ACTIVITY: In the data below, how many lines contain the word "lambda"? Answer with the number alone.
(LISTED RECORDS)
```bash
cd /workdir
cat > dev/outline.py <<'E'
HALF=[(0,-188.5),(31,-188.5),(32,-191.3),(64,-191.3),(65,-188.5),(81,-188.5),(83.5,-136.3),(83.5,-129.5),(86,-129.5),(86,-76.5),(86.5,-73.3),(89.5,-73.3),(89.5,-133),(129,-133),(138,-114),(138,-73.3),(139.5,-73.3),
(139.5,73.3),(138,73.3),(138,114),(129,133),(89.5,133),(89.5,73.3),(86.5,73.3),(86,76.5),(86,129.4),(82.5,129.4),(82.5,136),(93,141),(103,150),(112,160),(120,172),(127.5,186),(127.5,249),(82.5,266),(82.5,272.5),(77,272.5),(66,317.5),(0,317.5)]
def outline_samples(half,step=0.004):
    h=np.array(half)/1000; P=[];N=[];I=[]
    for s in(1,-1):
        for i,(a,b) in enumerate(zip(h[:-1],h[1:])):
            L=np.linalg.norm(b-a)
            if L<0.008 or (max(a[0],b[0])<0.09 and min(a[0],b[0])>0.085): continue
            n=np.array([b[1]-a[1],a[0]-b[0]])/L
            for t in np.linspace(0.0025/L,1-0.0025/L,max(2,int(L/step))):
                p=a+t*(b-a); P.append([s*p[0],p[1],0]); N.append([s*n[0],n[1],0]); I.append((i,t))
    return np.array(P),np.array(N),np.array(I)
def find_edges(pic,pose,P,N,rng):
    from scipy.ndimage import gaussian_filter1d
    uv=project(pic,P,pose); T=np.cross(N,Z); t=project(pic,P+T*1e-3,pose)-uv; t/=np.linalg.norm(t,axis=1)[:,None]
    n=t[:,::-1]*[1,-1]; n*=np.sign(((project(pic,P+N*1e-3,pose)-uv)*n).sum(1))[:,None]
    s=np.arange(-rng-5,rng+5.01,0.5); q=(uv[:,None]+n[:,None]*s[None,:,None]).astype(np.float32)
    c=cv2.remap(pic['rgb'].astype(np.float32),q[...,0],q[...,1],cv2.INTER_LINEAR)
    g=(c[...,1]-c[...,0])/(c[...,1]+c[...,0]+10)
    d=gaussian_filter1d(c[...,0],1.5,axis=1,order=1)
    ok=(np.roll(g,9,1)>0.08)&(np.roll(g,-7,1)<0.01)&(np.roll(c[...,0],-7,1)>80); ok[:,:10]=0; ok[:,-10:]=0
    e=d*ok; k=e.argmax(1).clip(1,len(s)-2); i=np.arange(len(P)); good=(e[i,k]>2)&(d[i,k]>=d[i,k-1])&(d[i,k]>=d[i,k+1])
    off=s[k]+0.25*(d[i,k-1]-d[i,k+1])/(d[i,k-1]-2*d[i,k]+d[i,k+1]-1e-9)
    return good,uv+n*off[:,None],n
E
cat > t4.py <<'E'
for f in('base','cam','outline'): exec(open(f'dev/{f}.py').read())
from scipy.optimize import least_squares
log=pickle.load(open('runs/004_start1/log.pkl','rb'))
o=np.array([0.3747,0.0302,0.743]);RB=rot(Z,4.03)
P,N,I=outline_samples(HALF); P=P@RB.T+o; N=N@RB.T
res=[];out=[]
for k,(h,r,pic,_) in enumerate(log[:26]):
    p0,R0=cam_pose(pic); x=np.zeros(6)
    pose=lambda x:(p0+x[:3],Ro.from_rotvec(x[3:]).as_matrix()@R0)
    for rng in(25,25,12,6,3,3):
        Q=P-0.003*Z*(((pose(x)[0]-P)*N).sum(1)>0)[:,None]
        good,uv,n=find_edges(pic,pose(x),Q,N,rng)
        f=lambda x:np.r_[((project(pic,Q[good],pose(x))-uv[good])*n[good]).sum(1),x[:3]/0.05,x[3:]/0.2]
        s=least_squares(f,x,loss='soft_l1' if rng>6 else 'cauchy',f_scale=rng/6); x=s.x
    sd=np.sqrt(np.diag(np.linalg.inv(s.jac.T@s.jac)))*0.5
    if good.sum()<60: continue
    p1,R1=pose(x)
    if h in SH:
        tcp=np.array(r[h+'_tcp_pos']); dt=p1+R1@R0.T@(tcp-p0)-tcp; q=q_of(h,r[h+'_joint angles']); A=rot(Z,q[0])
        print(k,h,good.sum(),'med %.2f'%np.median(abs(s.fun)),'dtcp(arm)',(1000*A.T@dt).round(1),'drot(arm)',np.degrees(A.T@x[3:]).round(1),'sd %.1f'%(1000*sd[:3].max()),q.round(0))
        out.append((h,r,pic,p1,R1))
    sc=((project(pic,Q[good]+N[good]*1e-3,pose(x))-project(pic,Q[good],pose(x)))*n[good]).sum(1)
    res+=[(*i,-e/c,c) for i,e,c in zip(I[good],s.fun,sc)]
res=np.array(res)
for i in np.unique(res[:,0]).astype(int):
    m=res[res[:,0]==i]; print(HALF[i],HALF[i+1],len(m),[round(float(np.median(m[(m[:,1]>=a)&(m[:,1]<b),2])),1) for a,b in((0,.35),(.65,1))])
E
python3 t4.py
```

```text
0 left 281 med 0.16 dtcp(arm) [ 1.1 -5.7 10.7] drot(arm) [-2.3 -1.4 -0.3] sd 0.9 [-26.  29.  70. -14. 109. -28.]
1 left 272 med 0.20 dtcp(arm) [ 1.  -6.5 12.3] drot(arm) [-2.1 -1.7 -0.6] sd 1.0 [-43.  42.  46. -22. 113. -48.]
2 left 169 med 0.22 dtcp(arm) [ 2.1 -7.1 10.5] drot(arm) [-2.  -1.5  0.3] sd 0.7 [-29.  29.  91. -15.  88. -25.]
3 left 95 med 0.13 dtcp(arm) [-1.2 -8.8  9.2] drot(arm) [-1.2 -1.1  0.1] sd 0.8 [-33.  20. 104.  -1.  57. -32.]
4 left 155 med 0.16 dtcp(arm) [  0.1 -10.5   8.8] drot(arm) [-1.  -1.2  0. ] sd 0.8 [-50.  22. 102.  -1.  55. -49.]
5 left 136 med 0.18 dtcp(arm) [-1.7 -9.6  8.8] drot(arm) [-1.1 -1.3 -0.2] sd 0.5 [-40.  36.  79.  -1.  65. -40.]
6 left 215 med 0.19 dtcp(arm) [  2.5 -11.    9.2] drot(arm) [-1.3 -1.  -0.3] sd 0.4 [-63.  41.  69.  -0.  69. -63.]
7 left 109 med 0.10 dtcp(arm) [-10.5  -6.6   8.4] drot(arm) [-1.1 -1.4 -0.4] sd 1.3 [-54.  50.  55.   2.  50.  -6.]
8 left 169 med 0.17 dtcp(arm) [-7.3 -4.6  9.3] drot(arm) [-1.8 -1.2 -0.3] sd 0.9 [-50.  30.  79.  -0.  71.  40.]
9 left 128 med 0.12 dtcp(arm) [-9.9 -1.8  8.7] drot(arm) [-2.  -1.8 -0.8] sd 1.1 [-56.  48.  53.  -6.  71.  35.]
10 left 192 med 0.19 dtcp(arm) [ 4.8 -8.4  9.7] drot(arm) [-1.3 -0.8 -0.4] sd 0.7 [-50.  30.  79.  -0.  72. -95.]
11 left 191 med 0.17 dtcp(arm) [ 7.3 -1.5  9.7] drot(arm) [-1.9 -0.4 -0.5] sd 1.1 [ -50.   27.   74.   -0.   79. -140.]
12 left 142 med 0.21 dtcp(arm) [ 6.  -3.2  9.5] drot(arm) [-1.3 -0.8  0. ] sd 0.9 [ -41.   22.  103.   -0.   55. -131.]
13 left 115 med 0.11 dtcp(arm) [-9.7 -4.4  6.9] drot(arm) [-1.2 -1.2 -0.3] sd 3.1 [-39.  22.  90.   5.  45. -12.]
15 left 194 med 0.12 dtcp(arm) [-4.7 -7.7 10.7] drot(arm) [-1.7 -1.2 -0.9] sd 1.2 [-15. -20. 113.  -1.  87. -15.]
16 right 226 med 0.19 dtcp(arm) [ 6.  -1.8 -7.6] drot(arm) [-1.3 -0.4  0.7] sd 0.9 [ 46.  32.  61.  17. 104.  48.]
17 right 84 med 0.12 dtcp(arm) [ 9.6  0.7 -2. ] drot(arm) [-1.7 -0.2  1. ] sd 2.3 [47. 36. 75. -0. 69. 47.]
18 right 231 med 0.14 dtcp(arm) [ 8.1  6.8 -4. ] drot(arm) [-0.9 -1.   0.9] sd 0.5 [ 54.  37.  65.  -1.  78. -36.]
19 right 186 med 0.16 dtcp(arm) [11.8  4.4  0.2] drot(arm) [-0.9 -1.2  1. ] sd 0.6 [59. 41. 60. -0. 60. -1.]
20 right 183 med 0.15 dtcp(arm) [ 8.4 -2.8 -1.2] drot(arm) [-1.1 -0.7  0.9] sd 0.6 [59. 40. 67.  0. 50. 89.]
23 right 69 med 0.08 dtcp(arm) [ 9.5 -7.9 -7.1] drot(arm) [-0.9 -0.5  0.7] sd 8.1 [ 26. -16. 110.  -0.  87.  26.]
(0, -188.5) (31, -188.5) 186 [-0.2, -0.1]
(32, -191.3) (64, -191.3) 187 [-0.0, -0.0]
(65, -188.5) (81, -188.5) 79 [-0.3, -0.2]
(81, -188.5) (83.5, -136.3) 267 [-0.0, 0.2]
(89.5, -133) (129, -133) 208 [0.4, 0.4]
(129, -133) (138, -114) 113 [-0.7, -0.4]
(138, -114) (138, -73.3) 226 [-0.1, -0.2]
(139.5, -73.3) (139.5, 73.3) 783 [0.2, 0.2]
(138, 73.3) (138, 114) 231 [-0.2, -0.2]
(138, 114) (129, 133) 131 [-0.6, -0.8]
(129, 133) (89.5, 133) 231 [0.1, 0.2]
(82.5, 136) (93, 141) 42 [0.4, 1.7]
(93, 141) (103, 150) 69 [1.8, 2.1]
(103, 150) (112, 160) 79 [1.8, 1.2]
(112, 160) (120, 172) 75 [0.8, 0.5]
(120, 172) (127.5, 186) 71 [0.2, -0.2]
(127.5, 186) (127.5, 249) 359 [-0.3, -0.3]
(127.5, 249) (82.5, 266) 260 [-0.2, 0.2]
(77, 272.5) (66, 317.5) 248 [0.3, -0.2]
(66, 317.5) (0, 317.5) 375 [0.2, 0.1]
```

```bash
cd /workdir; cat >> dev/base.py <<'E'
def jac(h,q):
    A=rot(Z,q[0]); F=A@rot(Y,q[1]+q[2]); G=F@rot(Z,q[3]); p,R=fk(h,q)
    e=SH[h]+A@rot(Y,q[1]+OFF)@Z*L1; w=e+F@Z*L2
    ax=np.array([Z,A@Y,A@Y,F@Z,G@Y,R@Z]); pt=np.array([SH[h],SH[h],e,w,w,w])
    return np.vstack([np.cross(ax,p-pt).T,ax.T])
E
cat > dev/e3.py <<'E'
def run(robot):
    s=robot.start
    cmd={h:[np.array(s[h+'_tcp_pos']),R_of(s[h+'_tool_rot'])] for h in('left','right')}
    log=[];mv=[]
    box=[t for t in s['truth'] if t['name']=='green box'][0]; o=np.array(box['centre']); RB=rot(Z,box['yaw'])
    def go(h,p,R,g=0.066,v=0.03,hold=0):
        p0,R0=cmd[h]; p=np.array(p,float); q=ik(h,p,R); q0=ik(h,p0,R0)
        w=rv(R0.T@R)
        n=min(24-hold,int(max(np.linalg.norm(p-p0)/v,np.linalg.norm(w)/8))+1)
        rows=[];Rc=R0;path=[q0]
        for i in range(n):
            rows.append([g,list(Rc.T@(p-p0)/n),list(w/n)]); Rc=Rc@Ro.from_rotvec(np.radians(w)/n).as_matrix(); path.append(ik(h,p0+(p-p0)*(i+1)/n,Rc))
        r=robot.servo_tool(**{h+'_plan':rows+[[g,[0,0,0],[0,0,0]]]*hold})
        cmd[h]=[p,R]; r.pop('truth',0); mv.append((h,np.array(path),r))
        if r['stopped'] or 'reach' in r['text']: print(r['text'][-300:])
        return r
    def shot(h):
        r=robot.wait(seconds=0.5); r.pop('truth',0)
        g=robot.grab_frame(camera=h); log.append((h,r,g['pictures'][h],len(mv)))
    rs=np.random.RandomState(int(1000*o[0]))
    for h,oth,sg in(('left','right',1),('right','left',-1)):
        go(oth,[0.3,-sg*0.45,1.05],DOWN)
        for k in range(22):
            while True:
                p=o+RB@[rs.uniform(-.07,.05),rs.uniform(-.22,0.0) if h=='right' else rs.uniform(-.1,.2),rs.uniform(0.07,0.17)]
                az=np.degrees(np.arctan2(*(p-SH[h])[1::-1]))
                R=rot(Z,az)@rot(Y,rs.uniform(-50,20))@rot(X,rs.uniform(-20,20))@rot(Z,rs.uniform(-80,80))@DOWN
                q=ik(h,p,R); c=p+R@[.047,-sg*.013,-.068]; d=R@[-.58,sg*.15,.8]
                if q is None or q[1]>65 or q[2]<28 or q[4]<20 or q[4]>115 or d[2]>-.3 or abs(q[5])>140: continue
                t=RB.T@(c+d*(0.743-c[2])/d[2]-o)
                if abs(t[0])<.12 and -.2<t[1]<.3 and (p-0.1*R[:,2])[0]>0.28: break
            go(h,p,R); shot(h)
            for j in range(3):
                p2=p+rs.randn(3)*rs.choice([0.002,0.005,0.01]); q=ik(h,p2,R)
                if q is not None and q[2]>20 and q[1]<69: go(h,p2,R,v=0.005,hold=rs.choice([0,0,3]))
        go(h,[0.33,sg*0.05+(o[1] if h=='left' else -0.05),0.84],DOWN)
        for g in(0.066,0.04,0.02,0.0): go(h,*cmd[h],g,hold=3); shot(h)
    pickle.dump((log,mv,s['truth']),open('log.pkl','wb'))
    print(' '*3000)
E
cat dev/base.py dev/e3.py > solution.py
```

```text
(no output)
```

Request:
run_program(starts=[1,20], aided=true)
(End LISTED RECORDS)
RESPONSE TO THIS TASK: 2